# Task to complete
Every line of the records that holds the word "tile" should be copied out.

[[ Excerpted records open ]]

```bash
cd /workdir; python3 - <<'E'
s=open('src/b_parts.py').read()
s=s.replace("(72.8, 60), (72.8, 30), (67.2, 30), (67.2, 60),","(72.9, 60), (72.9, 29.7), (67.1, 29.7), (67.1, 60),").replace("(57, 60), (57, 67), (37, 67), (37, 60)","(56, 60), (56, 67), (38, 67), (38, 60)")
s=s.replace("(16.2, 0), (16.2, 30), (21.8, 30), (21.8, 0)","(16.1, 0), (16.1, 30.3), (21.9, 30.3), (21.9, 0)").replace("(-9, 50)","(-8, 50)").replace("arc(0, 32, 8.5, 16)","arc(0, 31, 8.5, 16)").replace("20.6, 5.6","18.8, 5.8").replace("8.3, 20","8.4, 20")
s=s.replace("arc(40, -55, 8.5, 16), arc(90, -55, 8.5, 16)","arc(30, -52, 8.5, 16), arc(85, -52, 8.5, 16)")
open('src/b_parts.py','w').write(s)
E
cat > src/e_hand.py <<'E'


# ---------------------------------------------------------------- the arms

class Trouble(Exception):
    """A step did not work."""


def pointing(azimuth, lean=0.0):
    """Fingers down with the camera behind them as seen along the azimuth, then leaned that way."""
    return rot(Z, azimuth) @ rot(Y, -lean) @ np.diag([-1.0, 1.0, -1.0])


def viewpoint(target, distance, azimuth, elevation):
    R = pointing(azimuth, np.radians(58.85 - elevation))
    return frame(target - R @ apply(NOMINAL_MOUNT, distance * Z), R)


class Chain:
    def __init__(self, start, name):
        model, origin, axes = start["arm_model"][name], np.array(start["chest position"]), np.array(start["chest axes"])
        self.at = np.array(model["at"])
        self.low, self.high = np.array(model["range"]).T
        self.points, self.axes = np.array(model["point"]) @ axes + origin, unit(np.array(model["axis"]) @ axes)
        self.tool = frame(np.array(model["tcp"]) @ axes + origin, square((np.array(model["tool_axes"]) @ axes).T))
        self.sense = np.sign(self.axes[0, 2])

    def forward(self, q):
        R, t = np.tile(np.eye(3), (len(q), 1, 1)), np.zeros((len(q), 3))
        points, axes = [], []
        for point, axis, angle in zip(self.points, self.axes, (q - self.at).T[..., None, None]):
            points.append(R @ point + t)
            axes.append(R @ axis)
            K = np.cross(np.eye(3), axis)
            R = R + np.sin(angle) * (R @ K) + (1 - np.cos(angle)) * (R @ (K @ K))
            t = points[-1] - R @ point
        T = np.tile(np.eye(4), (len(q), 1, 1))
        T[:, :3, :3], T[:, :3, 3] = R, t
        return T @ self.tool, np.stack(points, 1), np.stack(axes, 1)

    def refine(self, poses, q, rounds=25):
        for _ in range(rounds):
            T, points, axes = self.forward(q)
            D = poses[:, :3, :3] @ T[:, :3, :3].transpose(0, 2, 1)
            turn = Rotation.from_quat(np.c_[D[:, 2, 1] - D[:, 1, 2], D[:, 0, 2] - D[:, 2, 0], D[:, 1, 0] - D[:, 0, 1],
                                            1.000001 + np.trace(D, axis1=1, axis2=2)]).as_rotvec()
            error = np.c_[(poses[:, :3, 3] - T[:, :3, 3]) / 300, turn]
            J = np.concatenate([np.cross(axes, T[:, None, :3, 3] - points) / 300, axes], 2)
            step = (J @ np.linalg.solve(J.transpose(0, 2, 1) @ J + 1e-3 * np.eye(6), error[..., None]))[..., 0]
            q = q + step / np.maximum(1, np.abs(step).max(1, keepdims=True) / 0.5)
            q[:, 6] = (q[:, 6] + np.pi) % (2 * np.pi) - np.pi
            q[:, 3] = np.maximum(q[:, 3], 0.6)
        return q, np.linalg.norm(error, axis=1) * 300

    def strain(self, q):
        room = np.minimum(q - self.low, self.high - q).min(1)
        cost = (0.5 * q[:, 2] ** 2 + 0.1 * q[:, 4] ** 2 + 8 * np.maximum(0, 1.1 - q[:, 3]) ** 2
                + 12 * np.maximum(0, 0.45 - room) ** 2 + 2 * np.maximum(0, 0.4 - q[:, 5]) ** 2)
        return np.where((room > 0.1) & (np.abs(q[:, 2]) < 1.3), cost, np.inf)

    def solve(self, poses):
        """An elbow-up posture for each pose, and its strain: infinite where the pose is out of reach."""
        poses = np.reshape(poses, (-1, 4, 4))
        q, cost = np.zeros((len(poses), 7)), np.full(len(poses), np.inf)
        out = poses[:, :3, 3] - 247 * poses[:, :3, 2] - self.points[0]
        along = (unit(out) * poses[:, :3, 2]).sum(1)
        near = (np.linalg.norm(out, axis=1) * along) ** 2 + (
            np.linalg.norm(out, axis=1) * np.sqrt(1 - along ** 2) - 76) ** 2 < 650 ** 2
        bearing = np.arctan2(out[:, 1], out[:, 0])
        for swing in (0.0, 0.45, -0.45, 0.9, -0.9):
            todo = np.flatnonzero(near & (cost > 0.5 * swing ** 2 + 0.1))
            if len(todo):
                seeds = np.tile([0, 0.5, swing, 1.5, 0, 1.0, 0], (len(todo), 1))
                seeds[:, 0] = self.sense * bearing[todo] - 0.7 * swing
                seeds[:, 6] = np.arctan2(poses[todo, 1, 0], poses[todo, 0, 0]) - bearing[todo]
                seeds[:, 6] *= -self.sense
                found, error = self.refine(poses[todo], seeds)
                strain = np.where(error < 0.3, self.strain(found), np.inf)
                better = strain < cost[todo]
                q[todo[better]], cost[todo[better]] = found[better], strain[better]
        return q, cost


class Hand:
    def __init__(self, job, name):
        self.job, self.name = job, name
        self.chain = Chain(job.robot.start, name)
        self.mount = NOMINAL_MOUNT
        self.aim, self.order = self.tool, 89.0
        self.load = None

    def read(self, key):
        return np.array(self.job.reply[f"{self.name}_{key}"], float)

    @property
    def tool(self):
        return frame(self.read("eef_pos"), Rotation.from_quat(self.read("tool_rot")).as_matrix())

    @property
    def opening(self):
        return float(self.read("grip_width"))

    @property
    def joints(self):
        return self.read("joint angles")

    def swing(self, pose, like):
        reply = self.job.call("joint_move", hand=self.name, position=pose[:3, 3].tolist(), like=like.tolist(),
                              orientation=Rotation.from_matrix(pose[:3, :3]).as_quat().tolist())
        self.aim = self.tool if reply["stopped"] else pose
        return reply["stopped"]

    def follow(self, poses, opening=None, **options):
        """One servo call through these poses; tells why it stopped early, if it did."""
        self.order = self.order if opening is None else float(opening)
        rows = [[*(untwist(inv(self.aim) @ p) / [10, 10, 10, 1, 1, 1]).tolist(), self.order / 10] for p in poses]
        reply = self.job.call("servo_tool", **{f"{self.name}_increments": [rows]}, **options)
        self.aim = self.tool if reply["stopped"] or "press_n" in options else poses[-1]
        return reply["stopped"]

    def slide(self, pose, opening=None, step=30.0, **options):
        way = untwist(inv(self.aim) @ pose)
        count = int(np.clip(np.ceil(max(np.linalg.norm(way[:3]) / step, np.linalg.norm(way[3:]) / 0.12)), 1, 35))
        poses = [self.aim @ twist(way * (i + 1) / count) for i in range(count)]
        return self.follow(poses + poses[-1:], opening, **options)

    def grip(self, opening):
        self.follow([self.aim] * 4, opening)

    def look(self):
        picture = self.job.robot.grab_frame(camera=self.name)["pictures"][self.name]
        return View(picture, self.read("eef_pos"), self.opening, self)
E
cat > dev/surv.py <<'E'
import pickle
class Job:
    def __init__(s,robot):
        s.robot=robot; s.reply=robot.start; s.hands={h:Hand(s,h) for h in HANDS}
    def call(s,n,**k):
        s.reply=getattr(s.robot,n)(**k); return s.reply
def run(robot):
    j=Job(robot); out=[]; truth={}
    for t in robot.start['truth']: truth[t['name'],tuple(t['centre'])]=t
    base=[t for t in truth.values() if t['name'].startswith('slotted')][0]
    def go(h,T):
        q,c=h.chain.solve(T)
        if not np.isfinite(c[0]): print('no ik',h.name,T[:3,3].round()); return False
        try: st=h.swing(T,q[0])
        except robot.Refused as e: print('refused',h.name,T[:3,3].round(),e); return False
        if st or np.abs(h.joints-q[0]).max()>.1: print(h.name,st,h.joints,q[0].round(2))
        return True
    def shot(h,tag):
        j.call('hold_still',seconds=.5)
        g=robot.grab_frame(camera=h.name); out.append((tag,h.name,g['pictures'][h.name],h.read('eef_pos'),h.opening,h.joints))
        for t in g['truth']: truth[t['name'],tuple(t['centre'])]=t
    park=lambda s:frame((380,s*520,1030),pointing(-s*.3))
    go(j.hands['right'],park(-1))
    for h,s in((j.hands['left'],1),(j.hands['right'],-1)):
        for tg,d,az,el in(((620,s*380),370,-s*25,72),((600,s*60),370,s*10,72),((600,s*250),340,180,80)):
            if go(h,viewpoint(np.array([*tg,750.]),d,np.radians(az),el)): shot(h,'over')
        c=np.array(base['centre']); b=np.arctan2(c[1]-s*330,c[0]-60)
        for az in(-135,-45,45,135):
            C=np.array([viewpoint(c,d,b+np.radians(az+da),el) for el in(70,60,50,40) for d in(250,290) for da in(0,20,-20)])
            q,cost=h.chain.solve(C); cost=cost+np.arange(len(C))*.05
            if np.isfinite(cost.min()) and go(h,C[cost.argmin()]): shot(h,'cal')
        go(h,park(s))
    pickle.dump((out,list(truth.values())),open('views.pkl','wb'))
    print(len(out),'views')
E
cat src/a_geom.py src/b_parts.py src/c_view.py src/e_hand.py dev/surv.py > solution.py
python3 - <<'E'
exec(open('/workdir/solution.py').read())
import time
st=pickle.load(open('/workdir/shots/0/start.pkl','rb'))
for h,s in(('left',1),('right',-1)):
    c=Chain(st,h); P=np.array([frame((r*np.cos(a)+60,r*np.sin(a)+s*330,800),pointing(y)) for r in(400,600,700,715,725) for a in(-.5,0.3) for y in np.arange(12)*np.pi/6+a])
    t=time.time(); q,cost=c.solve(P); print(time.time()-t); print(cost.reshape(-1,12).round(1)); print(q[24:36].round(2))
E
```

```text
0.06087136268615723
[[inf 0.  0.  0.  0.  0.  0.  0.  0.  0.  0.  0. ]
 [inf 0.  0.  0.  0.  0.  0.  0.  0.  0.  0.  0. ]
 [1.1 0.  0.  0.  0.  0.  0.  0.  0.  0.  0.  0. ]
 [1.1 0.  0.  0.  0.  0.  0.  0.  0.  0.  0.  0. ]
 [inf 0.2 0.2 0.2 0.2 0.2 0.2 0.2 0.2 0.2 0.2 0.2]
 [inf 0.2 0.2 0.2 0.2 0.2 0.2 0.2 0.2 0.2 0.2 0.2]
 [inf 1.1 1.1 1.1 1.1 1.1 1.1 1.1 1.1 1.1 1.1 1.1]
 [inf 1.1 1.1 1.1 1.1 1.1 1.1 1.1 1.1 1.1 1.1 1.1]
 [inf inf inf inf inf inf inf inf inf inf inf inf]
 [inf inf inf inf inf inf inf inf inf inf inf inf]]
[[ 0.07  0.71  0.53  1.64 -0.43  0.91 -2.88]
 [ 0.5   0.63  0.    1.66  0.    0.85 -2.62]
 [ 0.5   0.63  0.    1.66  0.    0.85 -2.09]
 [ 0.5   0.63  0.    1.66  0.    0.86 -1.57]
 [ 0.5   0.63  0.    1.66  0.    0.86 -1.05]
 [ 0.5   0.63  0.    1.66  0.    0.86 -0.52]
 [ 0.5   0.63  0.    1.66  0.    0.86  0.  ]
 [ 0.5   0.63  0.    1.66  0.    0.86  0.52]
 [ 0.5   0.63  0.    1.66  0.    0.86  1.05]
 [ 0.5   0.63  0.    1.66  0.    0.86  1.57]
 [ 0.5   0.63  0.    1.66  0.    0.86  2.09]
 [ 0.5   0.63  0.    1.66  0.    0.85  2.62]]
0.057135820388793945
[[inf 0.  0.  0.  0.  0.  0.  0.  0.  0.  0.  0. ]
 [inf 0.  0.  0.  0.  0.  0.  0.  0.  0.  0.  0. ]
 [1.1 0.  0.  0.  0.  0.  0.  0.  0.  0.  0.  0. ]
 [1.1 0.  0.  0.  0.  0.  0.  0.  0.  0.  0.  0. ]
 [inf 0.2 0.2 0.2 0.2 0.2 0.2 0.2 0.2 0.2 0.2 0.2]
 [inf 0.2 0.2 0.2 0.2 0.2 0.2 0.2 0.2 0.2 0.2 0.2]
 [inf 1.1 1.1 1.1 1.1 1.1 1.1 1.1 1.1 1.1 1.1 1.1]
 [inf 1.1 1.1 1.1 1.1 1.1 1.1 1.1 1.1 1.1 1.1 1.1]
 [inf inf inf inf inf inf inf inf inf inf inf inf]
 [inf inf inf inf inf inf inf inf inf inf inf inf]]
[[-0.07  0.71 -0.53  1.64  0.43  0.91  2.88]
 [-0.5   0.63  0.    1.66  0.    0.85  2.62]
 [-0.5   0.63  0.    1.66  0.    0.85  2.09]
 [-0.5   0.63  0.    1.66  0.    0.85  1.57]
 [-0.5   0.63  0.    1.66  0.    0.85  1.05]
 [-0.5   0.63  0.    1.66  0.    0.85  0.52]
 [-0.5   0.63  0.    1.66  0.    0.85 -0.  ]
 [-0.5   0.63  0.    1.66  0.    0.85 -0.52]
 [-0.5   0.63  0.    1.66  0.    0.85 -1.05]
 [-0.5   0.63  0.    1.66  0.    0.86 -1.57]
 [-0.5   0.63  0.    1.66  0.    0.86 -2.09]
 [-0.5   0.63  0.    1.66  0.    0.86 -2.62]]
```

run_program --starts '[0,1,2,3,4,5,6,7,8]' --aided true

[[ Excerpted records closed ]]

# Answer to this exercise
        R, t = np.tile(np.eye(3), (len(q), 1, 1)), np.zeros((len(q), 3))
        T = np.tile(np.eye(4), (len(q), 1, 1))
                seeds = np.tile([0, 0.5, swing, 1.5, 0, 1.0, 0], (len(todo), 1))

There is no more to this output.